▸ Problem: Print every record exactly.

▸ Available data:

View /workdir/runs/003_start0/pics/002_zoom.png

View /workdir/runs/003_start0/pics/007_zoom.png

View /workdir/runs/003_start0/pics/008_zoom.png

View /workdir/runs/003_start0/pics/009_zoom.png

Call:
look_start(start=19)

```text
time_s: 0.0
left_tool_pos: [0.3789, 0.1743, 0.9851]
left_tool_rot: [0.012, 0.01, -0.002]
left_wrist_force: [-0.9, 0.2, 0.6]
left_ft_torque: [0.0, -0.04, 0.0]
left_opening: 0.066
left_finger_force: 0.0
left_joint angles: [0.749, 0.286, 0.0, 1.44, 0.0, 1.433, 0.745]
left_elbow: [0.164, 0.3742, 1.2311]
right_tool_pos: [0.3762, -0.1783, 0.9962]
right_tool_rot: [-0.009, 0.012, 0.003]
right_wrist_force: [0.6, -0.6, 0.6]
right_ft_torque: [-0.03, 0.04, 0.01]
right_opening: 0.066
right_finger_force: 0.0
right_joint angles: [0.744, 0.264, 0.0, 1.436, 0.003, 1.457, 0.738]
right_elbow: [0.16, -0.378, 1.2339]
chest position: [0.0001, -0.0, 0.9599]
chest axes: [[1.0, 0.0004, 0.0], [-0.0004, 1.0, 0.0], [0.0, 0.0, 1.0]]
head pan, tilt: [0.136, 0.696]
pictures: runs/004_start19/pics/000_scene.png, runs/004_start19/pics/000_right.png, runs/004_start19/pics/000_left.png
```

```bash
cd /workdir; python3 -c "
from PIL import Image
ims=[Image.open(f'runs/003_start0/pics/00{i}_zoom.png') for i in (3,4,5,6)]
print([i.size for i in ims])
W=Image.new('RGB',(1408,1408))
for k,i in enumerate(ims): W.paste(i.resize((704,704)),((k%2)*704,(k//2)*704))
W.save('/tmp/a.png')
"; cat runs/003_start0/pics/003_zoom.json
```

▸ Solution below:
View /workdir/runs/003_start0/pics/002_zoom.png

View /workdir/runs/003_start0/pics/007_zoom.png

View /workdir/runs/003_start0/pics/008_zoom.png

View /workdir/runs/003_start0/pics/009_zoom.png

Call:
look_start(start=19)

```text
time_s: 0.0
left_tool_pos: [0.3789, 0.1743, 0.9851]
left_tool_rot: [0.012, 0.01, -0.002]
left_wrist_force: [-0.9, 0.2, 0.6]
left_ft_torque: [0.0, -0.04, 0.0]
left_opening: 0.066
left_finger_force: 0.0
left_joint angles: [0.749, 0.286, 0.0, 1.44, 0.0, 1.433, 0.745]
left_elbow: [0.164, 0.3742, 1.2311]
right_tool_pos: [0.3762, -0.1783, 0.9962]
right_tool_rot: [-0.009, 0.012, 0.003]
right_wrist_force: [0.6, -0.6, 0.6]
right_ft_torque: [-0.03, 0.04, 0.01]
right_opening: 0.066
right_finger_force: 0.0
right_joint angles: [0.744, 0.264, 0.0, 1.436, 0.003, 1.457, 0.738]
right_elbow: [0.16, -0.378, 1.2339]
chest position: [0.0001, -0.0, 0.9599]
chest axes: [[1.0, 0.0004, 0.0], [-0.0004, 1.0, 0.0], [0.0, 0.0, 1.0]]
head pan, tilt: [0.136, 0.696]
pictures: runs/004_start19/pics/000_scene.png, runs/004_start19/pics/000_right.png, runs/004_start19/pics/000_left.png
```

```bash
cd /workdir; python3 -c "
from PIL import Image
ims=[Image.open(f'runs/003_start0/pics/00{i}_zoom.png') for i in (3,4,5,6)]
print([i.size for i in ims])
W=Image.new('RGB',(1408,1408))
for k,i in enumerate(ims): W.paste(i.resize((704,704)),((k%2)*704,(k//2)*704))
W.save('/tmp/a.png')
"; cat runs/003_start0/pics/003_zoom.json
```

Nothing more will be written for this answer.